According to the article

…the premise … is pretty simple: Give investors long-term exposure to commercial real estate and in such a way that they can sleep at night. The fund has delivered on that promise with average annual returns of more than 11% a year over the past 15 years, better than 80% of its peers. More impressive, perhaps, is that it has done so with relatively little volatility.

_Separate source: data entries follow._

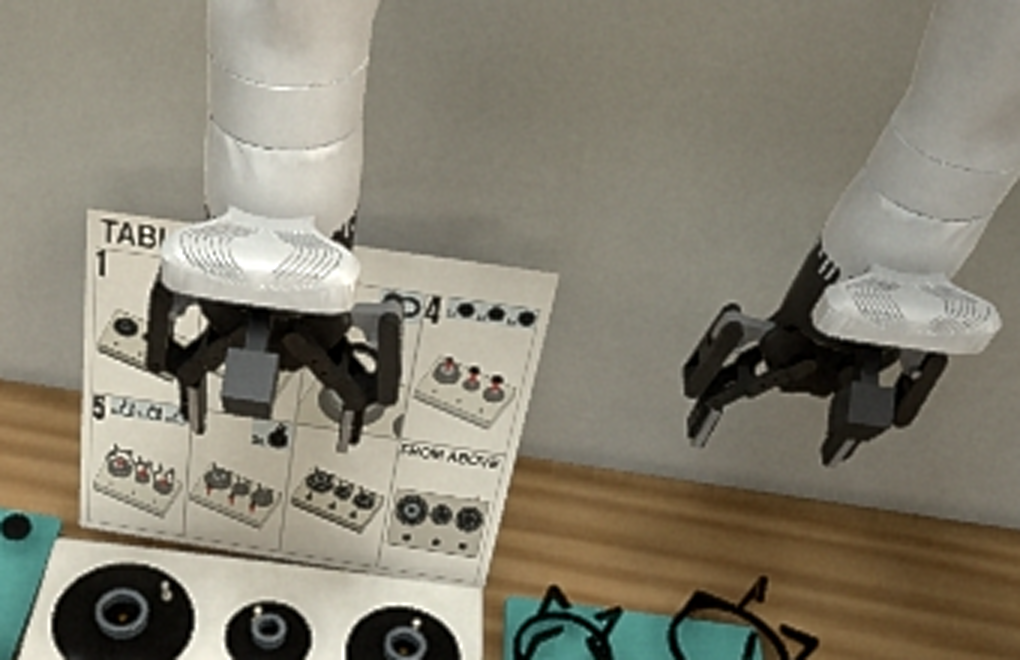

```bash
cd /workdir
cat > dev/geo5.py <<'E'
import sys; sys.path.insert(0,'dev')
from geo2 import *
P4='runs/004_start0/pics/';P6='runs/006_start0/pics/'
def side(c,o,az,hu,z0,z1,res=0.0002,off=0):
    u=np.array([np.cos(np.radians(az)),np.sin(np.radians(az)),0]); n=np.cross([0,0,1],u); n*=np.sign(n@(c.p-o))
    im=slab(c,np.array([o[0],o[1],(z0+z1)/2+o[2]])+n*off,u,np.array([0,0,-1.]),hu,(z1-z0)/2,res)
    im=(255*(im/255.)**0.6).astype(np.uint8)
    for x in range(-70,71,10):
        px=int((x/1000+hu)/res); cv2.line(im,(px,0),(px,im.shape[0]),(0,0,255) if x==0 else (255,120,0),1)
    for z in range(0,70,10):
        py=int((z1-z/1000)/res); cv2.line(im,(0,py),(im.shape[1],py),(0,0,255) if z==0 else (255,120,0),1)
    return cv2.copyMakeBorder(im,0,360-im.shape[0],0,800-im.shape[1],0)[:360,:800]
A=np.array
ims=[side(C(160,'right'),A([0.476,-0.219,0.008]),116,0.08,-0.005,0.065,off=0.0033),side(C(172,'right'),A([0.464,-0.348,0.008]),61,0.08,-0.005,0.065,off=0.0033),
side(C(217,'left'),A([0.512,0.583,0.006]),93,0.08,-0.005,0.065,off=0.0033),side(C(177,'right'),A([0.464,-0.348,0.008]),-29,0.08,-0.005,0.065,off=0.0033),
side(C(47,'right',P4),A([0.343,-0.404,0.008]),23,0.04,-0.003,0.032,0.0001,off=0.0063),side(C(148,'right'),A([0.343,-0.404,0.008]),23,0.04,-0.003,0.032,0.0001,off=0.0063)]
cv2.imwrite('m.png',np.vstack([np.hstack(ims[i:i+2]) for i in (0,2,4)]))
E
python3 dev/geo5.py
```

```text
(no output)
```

The following chart shows that, on an annualized return basis, the fund slightly outperformed its average peer and its prospectus benchmark:

TRREX Performance vs. Benchmarks

However, this does say anything about how the fund performed on a truly risk-adjusted basis. To discover that, let’s use the Alpholio™ methodology. Here is the cumulative RealAlpha™ chart for the fund:

Cumulative RealAlpha™ for TRREX

Since early 2005, the fund’s cumulative RealAlpha™ has been largely flat to negative. In other words, after a thorough adjustment for risk and after fees, the fund added hardly any value for its shareholders. As a matter of fact, the annualized discounted RealAlpha™ for the fund was a negative 0.10-0.20%. Moreover, over the entire analysis period the fund exhibited a relatively high annualized volatility of almost 27%, while its reference ETF portfolio’s volatility was about 1.1% lower.

The following chart shows ETF weights in the reference portfolio for the fund over the same analysis period:

Reference Weights for TRREX

The fund’s top three equivalent positions we in the SPDR® Dow Jones® REIT ETF (RWR; average weight of 35.6%), iShares Cohen & Steers REIT ETF (ICF; 29.6%) and Vanguard REIT ETF (VNQ; 26.2%). The additional ETF positions, which further help explain the fund’s returns, had a collective minority weight of only 7.6%.

Thanks, in part, to a low-turnover strategy, the T. Rowe Price Real Estate Fund has been quite tax-efficient. However, it also failed to outperform a dynamic combination of just three major REIT ETFs, which enabled an easy substitution of the fund. In fact, the current composition of the fund indicates that its top-ten holdings, which collectively constitute almost half of its assets, are also popular positions in these ETFs. Hence, based on the above analysis, investors have little incentive not to choose the latter investment vehicles as alternatives to the fund.